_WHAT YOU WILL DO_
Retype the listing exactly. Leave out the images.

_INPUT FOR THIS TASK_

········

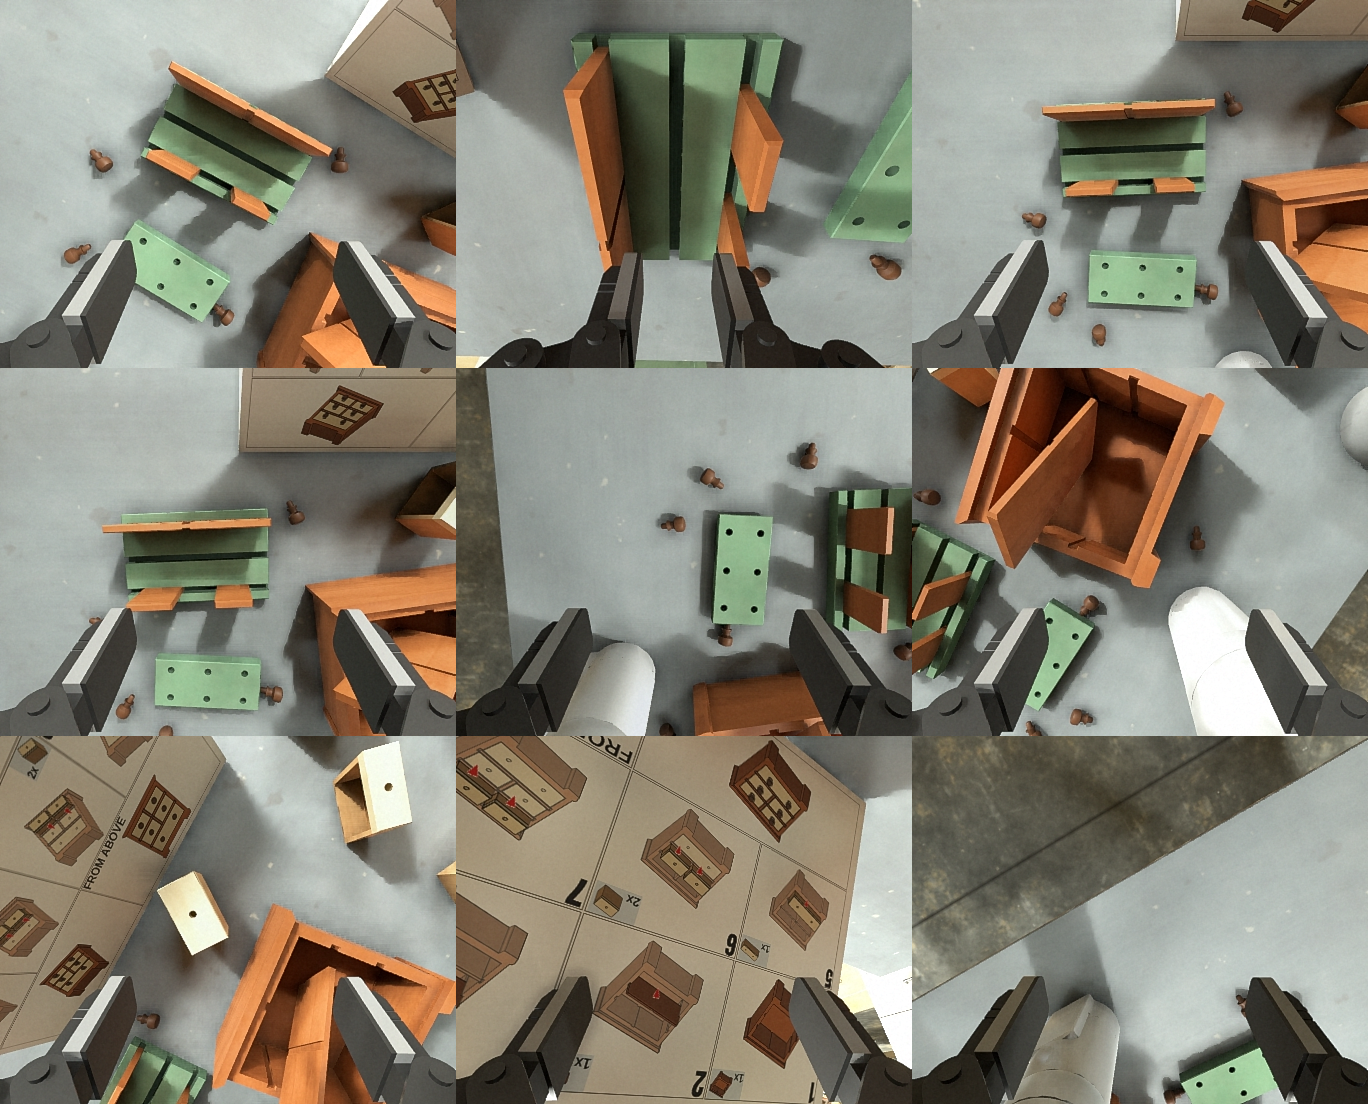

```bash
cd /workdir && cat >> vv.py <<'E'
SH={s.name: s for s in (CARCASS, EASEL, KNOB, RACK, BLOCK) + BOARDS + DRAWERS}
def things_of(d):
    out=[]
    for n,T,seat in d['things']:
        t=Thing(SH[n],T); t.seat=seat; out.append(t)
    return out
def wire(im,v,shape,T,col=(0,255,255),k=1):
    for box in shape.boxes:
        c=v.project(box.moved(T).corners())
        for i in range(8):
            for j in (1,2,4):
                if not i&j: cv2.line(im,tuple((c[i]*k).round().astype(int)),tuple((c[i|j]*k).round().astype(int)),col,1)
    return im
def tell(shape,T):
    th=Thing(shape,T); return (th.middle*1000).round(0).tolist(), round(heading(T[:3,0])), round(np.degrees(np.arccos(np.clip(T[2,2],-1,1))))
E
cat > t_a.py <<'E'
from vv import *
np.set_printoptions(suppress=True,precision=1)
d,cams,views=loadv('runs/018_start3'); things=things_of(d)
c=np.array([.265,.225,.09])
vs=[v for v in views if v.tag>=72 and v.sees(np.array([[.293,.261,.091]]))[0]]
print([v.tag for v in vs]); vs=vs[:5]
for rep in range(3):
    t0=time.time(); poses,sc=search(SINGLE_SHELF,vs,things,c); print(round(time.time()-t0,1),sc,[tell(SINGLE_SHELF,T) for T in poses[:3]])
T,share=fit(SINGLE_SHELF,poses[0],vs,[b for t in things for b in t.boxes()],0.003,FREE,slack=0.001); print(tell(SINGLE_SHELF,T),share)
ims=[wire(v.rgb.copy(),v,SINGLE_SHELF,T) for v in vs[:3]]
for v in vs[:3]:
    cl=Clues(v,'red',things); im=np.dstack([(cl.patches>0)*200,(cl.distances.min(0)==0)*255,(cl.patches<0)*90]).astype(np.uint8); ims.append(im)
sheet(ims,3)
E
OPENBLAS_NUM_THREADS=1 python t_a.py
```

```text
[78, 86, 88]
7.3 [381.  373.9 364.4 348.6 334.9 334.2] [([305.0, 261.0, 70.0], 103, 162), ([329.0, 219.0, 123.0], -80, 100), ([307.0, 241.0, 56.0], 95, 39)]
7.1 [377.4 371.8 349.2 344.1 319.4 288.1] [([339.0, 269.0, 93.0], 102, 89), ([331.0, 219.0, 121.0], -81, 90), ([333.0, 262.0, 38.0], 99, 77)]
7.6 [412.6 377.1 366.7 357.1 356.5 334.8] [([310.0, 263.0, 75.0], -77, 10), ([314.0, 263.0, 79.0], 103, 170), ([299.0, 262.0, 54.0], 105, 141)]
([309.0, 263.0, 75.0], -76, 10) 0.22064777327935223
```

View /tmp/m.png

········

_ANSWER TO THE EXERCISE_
```bash
cd /workdir && cat >> vv.py <<'E'
SH={s.name: s for s in (CARCASS, EASEL, KNOB, RACK, BLOCK) + BOARDS + DRAWERS}
def things_of(d):
    out=[]
    for n,T,seat in d['things']:
        t=Thing(SH[n],T); t.seat=seat; out.append(t)
    return out
def wire(im,v,shape,T,col=(0,255,255),k=1):
    for box in shape.boxes:
        c=v.project(box.moved(T).corners())
        for i in range(8):
            for j in (1,2,4):
                if not i&j: cv2.line(im,tuple((c[i]*k).round().astype(int)),tuple((c[i|j]*k).round().astype(int)),col,1)
    return im
def tell(shape,T):
    th=Thing(shape,T); return (th.middle*1000).round(0).tolist(), round(heading(T[:3,0])), round(np.degrees(np.arccos(np.clip(T[2,2],-1,1))))
E
cat > t_a.py <<'E'
from vv import *
np.set_printoptions(suppress=True,precision=1)
d,cams,views=loadv('runs/018_start3'); things=things_of(d)
c=np.array([.265,.225,.09])
vs=[v for v in views if v.tag>=72 and v.sees(np.array([[.293,.261,.091]]))[0]]
print([v.tag for v in vs]); vs=vs[:5]
for rep in range(3):
    t0=time.time(); poses,sc=search(SINGLE_SHELF,vs,things,c); print(round(time.time()-t0,1),sc,[tell(SINGLE_SHELF,T) for T in poses[:3]])
T,share=fit(SINGLE_SHELF,poses[0],vs,[b for t in things for b in t.boxes()],0.003,FREE,slack=0.001); print(tell(SINGLE_SHELF,T),share)
ims=[wire(v.rgb.copy(),v,SINGLE_SHELF,T) for v in vs[:3]]
for v in vs[:3]:
    cl=Clues(v,'red',things); im=np.dstack([(cl.patches>0)*200,(cl.distances.min(0)==0)*255,(cl.patches<0)*90]).astype(np.uint8); ims.append(im)
sheet(ims,3)
E
OPENBLAS_NUM_THREADS=1 python t_a.py
```

```text
[78, 86, 88]
7.3 [381.  373.9 364.4 348.6 334.9 334.2] [([305.0, 261.0, 70.0], 103, 162), ([329.0, 219.0, 123.0], -80, 100), ([307.0, 241.0, 56.0], 95, 39)]
7.1 [377.4 371.8 349.2 344.1 319.4 288.1] [([339.0, 269.0, 93.0], 102, 89), ([331.0, 219.0, 121.0], -81, 90), ([333.0, 262.0, 38.0], 99, 77)]
7.6 [412.6 377.1 366.7 357.1 356.5 334.8] [([310.0, 263.0, 75.0], -77, 10), ([314.0, 263.0, 79.0], 103, 170), ([299.0, 262.0, 54.0], 105, 141)]
([309.0, 263.0, 75.0], -76, 10) 0.22064777327935223
```

View /tmp/m.png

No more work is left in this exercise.